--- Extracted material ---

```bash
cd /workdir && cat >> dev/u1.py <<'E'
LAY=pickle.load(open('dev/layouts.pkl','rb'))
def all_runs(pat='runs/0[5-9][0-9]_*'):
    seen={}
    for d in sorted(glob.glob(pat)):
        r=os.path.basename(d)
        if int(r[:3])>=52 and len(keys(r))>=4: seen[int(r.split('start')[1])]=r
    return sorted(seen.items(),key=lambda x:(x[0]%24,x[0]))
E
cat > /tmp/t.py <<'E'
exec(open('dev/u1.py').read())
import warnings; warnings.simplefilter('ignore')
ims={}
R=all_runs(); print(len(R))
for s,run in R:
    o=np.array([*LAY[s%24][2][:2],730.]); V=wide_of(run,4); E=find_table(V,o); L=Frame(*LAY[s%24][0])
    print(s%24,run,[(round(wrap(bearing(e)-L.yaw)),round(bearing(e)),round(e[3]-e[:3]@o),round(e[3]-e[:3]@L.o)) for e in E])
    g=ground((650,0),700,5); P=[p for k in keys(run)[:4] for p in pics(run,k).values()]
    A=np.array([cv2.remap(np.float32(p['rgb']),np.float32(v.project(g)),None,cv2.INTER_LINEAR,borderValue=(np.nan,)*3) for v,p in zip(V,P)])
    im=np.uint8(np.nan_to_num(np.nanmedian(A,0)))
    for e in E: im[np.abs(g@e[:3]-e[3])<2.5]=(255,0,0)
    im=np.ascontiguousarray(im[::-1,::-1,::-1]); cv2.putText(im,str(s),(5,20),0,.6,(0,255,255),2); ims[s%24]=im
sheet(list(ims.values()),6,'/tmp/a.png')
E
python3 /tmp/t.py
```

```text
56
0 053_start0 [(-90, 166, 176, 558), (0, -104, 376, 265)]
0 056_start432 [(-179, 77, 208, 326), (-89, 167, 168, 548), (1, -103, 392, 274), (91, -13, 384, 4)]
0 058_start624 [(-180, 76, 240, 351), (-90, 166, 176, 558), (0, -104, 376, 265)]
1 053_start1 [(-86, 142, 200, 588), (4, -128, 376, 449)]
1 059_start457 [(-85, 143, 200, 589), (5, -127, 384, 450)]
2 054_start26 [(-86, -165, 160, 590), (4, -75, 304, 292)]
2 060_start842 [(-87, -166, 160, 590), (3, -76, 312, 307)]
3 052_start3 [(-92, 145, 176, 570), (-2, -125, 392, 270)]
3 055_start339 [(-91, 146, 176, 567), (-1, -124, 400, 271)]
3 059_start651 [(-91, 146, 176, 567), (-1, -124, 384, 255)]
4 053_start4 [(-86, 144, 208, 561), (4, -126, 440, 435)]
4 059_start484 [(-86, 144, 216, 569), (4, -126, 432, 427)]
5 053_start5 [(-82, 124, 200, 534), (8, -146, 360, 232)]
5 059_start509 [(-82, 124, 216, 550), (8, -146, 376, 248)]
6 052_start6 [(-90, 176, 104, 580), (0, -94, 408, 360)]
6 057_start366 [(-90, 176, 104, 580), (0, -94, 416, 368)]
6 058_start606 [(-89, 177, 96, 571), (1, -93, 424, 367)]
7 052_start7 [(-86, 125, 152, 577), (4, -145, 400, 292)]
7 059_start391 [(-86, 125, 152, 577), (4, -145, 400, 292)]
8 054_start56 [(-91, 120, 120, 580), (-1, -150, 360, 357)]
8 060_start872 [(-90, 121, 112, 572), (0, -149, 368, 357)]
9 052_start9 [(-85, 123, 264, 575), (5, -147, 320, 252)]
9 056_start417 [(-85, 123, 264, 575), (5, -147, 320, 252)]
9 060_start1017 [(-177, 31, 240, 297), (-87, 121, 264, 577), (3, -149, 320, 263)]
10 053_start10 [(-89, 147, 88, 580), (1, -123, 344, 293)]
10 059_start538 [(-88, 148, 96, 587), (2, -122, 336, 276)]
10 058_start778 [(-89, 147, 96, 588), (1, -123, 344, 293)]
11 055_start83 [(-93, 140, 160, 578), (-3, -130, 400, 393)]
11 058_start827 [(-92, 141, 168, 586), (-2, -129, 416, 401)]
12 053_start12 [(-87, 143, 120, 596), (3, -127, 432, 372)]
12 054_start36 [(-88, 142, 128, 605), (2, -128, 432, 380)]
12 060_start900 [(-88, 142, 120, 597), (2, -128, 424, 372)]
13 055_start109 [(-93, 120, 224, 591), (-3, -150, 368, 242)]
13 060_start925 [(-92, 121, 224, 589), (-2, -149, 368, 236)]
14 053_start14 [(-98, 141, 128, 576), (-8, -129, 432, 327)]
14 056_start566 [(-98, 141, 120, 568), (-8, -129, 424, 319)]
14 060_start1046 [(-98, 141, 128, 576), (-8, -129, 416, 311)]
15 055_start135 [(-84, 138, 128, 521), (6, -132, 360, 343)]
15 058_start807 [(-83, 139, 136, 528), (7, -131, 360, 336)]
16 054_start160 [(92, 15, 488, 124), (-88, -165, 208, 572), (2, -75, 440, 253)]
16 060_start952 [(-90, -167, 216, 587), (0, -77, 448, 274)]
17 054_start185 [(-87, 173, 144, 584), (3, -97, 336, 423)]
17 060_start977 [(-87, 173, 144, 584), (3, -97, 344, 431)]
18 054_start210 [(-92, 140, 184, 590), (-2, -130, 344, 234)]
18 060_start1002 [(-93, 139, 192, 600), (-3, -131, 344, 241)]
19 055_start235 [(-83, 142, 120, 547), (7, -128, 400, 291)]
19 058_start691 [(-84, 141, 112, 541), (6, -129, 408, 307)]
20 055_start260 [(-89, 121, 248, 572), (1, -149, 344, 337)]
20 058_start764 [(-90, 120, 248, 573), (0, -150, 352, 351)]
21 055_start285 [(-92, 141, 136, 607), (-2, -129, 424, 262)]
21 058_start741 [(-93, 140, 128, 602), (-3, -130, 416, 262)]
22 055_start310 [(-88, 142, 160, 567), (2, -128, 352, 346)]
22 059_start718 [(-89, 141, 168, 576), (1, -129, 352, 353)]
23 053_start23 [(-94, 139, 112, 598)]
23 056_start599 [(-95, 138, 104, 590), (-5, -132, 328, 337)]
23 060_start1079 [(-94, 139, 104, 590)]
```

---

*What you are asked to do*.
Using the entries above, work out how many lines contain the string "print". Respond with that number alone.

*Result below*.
2